The two bankruptcy judges are not breaking any unplowed legal ground. Federal laws such as the bankruptcy code typically trump state legislative or constitutional mandates, especially on financial matters that have implications for interstate commerce. Yet CalPERS has already issued a defiant statement disagreeing with Klein’s ruling, most likely because the ruling threatens to influence several other California municipal bankruptcies that are in progress and more that are likely to occur in the future.
Many public pensions are woefully underfunded. I wrote about the systemic problems as early as 2008, and I was not the only one. As I have said many times between then and now, you can be sure that the impossible won’t happen and the inevitable will. The yawning gap between what states and municipalities have promised and what they can actually pay makes it inevitable that something will have to give.
The problem exists at the state level in many places, not just in cities. States, however, are not covered under the federal bankruptcy law. You may think this is good or bad, depending on whether you are more interested in collecting a state pension one day or in ensuring that states that have seriously mismanaged their liabilities (Illinois and California sit at the top of a fairly long list) remain financially viable in the 21st century as they struggle to pay the debts they racked up in the 20th.

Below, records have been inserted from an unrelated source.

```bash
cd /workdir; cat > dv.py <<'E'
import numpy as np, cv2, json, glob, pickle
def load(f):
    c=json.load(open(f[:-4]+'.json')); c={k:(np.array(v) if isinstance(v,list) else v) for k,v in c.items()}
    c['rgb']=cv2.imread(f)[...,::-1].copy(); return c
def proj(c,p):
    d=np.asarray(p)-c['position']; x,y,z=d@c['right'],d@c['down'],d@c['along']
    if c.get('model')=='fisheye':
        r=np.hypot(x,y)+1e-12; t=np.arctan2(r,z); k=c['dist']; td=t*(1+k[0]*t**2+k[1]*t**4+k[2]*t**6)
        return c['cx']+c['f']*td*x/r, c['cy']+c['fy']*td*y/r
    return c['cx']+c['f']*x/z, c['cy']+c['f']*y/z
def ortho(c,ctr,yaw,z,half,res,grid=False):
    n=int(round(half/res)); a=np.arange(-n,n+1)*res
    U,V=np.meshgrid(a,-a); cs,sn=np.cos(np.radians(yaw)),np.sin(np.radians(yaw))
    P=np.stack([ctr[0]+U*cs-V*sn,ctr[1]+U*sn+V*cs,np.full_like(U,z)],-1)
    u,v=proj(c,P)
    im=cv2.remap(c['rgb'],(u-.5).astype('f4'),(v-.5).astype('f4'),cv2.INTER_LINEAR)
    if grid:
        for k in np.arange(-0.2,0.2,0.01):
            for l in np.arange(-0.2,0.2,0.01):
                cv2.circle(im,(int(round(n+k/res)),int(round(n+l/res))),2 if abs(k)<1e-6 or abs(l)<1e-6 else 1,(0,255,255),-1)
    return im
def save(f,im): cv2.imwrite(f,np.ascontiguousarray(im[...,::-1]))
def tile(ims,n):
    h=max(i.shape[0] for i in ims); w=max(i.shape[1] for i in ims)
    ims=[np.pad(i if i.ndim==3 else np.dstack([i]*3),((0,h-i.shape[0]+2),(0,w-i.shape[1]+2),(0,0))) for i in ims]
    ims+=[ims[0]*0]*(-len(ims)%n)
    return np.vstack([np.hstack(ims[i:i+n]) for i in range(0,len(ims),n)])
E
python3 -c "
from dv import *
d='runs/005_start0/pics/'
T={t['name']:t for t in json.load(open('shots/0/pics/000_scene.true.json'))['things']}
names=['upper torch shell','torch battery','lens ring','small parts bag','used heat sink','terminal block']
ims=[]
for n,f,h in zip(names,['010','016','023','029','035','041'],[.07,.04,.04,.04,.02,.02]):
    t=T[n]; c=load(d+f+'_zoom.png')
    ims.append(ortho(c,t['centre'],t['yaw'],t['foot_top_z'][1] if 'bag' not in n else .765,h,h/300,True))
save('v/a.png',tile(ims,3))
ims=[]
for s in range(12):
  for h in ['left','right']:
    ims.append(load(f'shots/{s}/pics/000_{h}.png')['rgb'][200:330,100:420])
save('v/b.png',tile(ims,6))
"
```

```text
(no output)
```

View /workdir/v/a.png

Even if bankruptcy is not an option, drastic measures of some sort will eventually become unavoidable. A lot of promises will inevitably be broken; what remains to be seen is which ones and how soon.
Public sector unions are not going to take Klein’s decision, and its fallout, lying down. They will call on their customary allies in statehouses, where the unions provide votes to politicians who then sign off on rich benefit packages that private-sector workers seldom see. If bankruptcy courts are going to attack municipal obligations, the unions are likely to ask states to assume those debts and thus take them out of the bankruptcy code’s purview. This won’t actually produce more money to pay the pensions; it will merely make the process of avoiding reneging on debts a political exercise rather than a legal one.

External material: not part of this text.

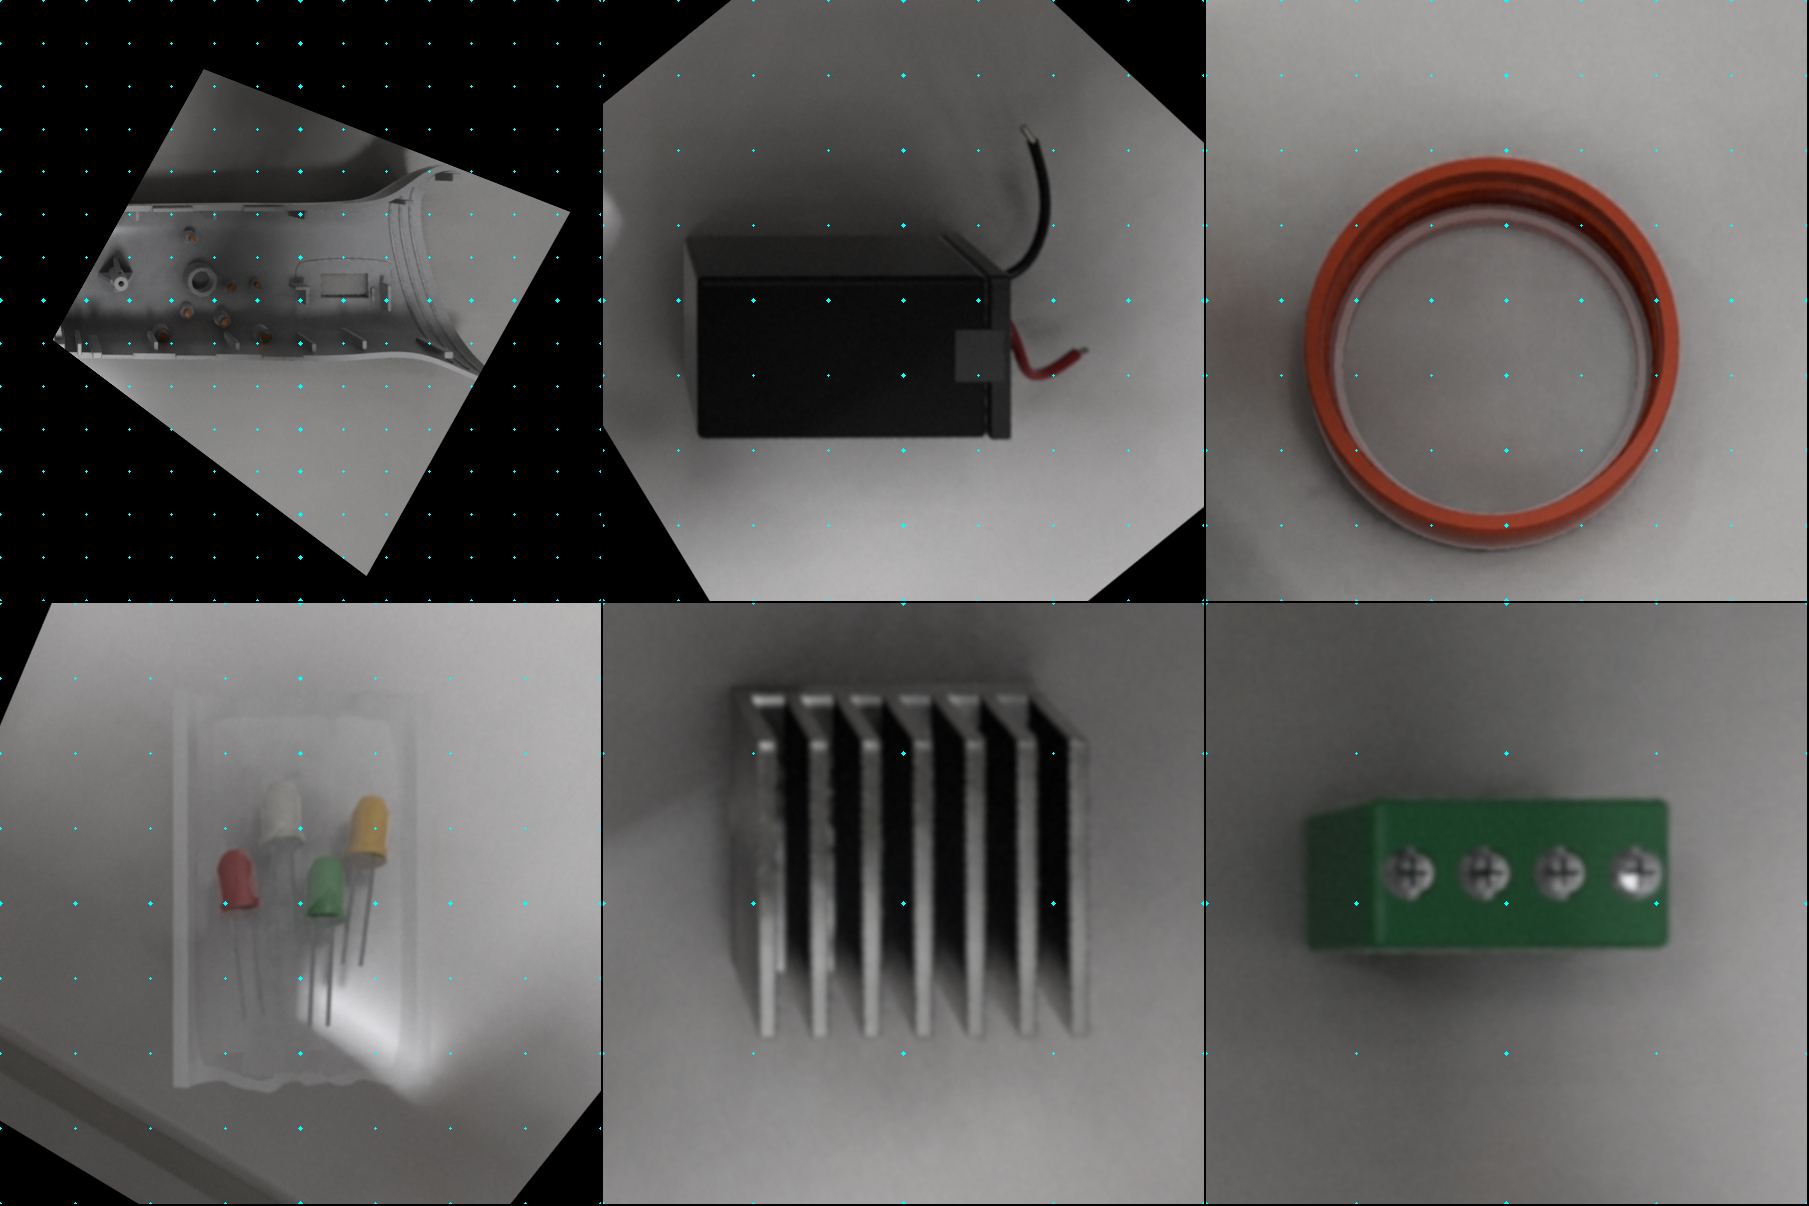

The action may not be limited to state capitals. I would also expect the public workers unions to go to Washington and push for changes to give their workers priority in the fight for a limited pool of municipal cash.
Maybe the unions will get what they want; maybe they won’t. But neither judges nor lawmakers can perform fiscal miracles. If that’s what unions want, they ought to call an expert. The Vatican switchboard operator is standing by.